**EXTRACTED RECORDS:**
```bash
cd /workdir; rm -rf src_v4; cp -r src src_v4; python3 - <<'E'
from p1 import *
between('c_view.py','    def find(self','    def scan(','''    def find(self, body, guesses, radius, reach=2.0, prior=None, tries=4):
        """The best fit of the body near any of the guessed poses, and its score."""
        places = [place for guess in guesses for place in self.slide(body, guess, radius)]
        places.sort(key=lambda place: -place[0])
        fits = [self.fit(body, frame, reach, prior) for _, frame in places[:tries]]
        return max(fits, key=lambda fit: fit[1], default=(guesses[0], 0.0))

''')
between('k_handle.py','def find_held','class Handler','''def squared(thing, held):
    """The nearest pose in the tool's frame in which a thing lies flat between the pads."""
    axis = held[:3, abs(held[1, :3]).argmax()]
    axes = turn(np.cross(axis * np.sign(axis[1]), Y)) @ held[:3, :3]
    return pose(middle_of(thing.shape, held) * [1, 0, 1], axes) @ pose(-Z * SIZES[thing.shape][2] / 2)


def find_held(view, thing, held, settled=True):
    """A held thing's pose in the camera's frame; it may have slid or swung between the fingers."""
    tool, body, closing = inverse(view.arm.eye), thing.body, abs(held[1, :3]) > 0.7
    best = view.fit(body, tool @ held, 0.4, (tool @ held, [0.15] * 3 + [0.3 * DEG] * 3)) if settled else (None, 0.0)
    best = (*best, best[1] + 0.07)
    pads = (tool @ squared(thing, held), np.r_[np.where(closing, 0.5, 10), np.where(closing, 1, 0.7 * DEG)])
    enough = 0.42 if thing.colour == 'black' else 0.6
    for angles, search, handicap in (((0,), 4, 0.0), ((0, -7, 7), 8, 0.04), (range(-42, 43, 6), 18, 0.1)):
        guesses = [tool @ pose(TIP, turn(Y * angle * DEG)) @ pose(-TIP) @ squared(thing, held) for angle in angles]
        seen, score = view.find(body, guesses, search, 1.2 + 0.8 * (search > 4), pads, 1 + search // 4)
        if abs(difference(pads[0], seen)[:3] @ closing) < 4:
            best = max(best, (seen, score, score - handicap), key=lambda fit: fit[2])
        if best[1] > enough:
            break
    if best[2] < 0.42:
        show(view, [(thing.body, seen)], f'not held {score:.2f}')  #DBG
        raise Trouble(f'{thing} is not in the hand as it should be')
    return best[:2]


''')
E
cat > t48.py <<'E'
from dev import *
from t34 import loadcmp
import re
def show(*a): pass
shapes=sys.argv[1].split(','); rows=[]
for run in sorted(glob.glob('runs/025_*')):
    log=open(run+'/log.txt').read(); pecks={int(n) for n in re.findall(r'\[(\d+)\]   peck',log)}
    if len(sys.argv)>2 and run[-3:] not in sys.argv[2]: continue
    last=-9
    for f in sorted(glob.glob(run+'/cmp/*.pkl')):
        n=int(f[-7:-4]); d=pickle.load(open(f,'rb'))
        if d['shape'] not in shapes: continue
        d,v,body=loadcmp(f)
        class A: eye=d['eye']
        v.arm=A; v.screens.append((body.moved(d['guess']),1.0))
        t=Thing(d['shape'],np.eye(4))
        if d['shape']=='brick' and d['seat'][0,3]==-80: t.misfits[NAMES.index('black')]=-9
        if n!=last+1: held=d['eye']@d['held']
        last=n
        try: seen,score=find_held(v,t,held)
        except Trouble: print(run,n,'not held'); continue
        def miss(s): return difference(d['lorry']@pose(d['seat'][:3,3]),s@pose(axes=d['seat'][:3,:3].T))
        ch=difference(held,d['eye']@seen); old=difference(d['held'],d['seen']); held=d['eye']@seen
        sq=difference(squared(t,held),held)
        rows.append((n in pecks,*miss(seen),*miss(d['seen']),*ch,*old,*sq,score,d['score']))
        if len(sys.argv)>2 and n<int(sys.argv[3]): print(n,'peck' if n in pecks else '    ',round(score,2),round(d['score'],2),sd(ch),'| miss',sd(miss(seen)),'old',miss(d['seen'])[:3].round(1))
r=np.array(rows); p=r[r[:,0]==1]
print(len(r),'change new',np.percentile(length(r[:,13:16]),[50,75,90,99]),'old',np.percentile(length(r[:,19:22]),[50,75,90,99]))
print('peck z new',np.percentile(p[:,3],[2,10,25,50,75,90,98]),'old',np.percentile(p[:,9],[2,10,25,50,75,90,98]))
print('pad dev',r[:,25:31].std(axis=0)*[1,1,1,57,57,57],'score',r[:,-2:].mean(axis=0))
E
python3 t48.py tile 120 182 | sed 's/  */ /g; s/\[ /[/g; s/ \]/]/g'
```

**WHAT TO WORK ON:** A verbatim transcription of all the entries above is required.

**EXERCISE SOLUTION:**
```bash
cd /workdir; rm -rf src_v4; cp -r src src_v4; python3 - <<'E'
from p1 import *
between('c_view.py','    def find(self','    def scan(','''    def find(self, body, guesses, radius, reach=2.0, prior=None, tries=4):
        """The best fit of the body near any of the guessed poses, and its score."""
        places = [place for guess in guesses for place in self.slide(body, guess, radius)]
        places.sort(key=lambda place: -place[0])
        fits = [self.fit(body, frame, reach, prior) for _, frame in places[:tries]]
        return max(fits, key=lambda fit: fit[1], default=(guesses[0], 0.0))

''')
between('k_handle.py','def find_held','class Handler','''def squared(thing, held):
    """The nearest pose in the tool's frame in which a thing lies flat between the pads."""
    axis = held[:3, abs(held[1, :3]).argmax()]
    axes = turn(np.cross(axis * np.sign(axis[1]), Y)) @ held[:3, :3]
    return pose(middle_of(thing.shape, held) * [1, 0, 1], axes) @ pose(-Z * SIZES[thing.shape][2] / 2)


def find_held(view, thing, held, settled=True):
    """A held thing's pose in the camera's frame; it may have slid or swung between the fingers."""
    tool, body, closing = inverse(view.arm.eye), thing.body, abs(held[1, :3]) > 0.7
    best = view.fit(body, tool @ held, 0.4, (tool @ held, [0.15] * 3 + [0.3 * DEG] * 3)) if settled else (None, 0.0)
    best = (*best, best[1] + 0.07)
    pads = (tool @ squared(thing, held), np.r_[np.where(closing, 0.5, 10), np.where(closing, 1, 0.7 * DEG)])
    enough = 0.42 if thing.colour == 'black' else 0.6
    for angles, search, handicap in (((0,), 4, 0.0), ((0, -7, 7), 8, 0.04), (range(-42, 43, 6), 18, 0.1)):
        guesses = [tool @ pose(TIP, turn(Y * angle * DEG)) @ pose(-TIP) @ squared(thing, held) for angle in angles]
        seen, score = view.find(body, guesses, search, 1.2 + 0.8 * (search > 4), pads, 1 + search // 4)
        if abs(difference(pads[0], seen)[:3] @ closing) < 4:
            best = max(best, (seen, score, score - handicap), key=lambda fit: fit[2])
        if best[1] > enough:
            break
    if best[2] < 0.42:
        show(view, [(thing.body, seen)], f'not held {score:.2f}')  #DBG
        raise Trouble(f'{thing} is not in the hand as it should be')
    return best[:2]


''')
E
cat > t48.py <<'E'
from dev import *
from t34 import loadcmp
import re
def show(*a): pass
shapes=sys.argv[1].split(','); rows=[]
for run in sorted(glob.glob('runs/025_*')):
    log=open(run+'/log.txt').read(); pecks={int(n) for n in re.findall(r'\[(\d+)\]   peck',log)}
    if len(sys.argv)>2 and run[-3:] not in sys.argv[2]: continue
    last=-9
    for f in sorted(glob.glob(run+'/cmp/*.pkl')):
        n=int(f[-7:-4]); d=pickle.load(open(f,'rb'))
        if d['shape'] not in shapes: continue
        d,v,body=loadcmp(f)
        class A: eye=d['eye']
        v.arm=A; v.screens.append((body.moved(d['guess']),1.0))
        t=Thing(d['shape'],np.eye(4))
        if d['shape']=='brick' and d['seat'][0,3]==-80: t.misfits[NAMES.index('black')]=-9
        if n!=last+1: held=d['eye']@d['held']
        last=n
        try: seen,score=find_held(v,t,held)
        except Trouble: print(run,n,'not held'); continue
        def miss(s): return difference(d['lorry']@pose(d['seat'][:3,3]),s@pose(axes=d['seat'][:3,:3].T))
        ch=difference(held,d['eye']@seen); old=difference(d['held'],d['seen']); held=d['eye']@seen
        sq=difference(squared(t,held),held)
        rows.append((n in pecks,*miss(seen),*miss(d['seen']),*ch,*old,*sq,score,d['score']))
        if len(sys.argv)>2 and n<int(sys.argv[3]): print(n,'peck' if n in pecks else '    ',round(score,2),round(d['score'],2),sd(ch),'| miss',sd(miss(seen)),'old',miss(d['seen'])[:3].round(1))
r=np.array(rows); p=r[r[:,0]==1]
print(len(r),'change new',np.percentile(length(r[:,13:16]),[50,75,90,99]),'old',np.percentile(length(r[:,19:22]),[50,75,90,99]))
print('peck z new',np.percentile(p[:,3],[2,10,25,50,75,90,98]),'old',np.percentile(p[:,9],[2,10,25,50,75,90,98]))
print('pad dev',r[:,25:31].std(axis=0)*[1,1,1,57,57,57],'score',r[:,-2:].mean(axis=0))
E
python3 t48.py tile 120 182 | sed 's/  */ /g; s/\[ /[/g; s/ \]/]/g'
```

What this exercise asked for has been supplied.